But the old world outside did not cease its own march; it fought its battles, spun its intrigues, and continued its hostilities. Josephine could not withdraw herself from this old world; she dared not place the paradise of Malmaison as a wall of partition between her and the wild stir and tumult of Paris; she had to rush away from the world of innocence, from this country-life, into the whirlpool of the agitated, restless life of Paris.
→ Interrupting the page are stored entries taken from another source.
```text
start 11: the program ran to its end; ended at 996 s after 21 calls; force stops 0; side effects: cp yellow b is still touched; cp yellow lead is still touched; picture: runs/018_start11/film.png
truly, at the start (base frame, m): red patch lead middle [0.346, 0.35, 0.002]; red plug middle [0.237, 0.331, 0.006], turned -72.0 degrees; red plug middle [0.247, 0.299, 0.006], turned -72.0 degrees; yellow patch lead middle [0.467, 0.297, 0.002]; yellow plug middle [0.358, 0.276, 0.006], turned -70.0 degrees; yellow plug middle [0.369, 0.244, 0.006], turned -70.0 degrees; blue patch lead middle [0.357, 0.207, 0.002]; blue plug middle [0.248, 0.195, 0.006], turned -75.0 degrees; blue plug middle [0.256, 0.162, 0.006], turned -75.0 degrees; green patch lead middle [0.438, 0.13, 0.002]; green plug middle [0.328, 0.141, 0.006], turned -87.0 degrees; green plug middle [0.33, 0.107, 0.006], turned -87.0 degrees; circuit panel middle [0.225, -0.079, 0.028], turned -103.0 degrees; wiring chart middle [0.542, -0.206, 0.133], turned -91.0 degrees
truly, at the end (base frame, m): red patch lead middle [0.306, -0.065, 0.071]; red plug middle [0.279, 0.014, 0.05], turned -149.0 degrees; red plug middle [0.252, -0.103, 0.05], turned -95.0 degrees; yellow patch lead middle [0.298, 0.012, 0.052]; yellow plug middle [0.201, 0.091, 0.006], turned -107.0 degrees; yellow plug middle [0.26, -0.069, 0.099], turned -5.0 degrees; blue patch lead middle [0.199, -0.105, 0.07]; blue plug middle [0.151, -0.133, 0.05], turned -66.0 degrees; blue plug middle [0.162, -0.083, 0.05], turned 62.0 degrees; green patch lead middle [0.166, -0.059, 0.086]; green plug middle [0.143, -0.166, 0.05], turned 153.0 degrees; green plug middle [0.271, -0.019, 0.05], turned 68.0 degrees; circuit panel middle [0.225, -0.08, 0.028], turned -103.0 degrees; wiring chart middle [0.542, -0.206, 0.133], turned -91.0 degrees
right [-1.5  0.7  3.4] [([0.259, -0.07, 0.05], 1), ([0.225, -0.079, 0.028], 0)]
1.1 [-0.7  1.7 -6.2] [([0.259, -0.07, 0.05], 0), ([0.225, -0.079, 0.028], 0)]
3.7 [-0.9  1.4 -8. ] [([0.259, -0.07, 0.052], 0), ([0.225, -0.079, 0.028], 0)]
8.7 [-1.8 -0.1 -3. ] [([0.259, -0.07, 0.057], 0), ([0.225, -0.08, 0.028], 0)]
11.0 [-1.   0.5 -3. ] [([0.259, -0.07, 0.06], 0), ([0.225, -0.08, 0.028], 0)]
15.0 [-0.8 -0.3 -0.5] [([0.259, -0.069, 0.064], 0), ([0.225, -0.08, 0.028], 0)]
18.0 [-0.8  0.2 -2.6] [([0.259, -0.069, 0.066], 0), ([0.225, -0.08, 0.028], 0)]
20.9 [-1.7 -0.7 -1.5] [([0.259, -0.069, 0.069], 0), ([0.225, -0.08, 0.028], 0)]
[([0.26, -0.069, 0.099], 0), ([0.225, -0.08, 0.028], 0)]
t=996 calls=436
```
Bonaparte had made it a duty for her to watch his friends as well as his foes, and there were then happening in Paris events which appeared to the wife of General Bonaparte worthy of close observation. His long absence had diminished the number of his friends, and at the same time gave strength to and increased his enemies, who were ever busy to defame and vilify his heroic deeds, and to turn them into a crime; they represented that the expedition to Egypt, notwithstanding the glorious exploits of the French army, should have had more striking results, and the louder they cried out, the more feeble and timid were the voices of his friends. The latter daily found their position becoming more precarious, for they were the moderate republicans, the supporters of the actual order of things, and of the constitution which France had adopted. Against this constitution arose, with loud cries, two hostile parties, which increased every day, and assumed toward it a more and more threatening attitude.
These parties were, on the one hand, the royalists, who saw their hopes increase every day, because the armies of the European powers, allied against France, were approaching nearer and nearer the French frontiers; and, on the other, the republicans of the past, who hoped to re-establish the old days of the Convention and of the red republic.
Both parties tried to undermine society and the existing authorities; they organized conspiracies, seditions, and tumults, and were constantly inventing new intrigues, so as to destroy the government, and set themselves up in its place.
The royalists trusted to the combined powers of the princes of Europe, with whom the exiled Bourbons were approaching; and in La Vendee the guerilla warfare had already begun against the republic.
The red republicans dreamed of re-establishing the guillotine, which was to restore France to health by delivering her from all the adversaries of the republic and bring back the glorious days of 1793; they left nothing untried to excite the people into dissatisfaction and open rebellion.
Against both parties stood the Directory, who in these days of tumult and sedition, were themselves feeble and without energy, seeking only to prolong their existence. They were satisfied to live on day by day, and shrank from every decided action which might increase the wrath of the parties or destroy the brilliant present of the mighty directors, in whose ears the title of “the five monarchs” sounded so sweetly.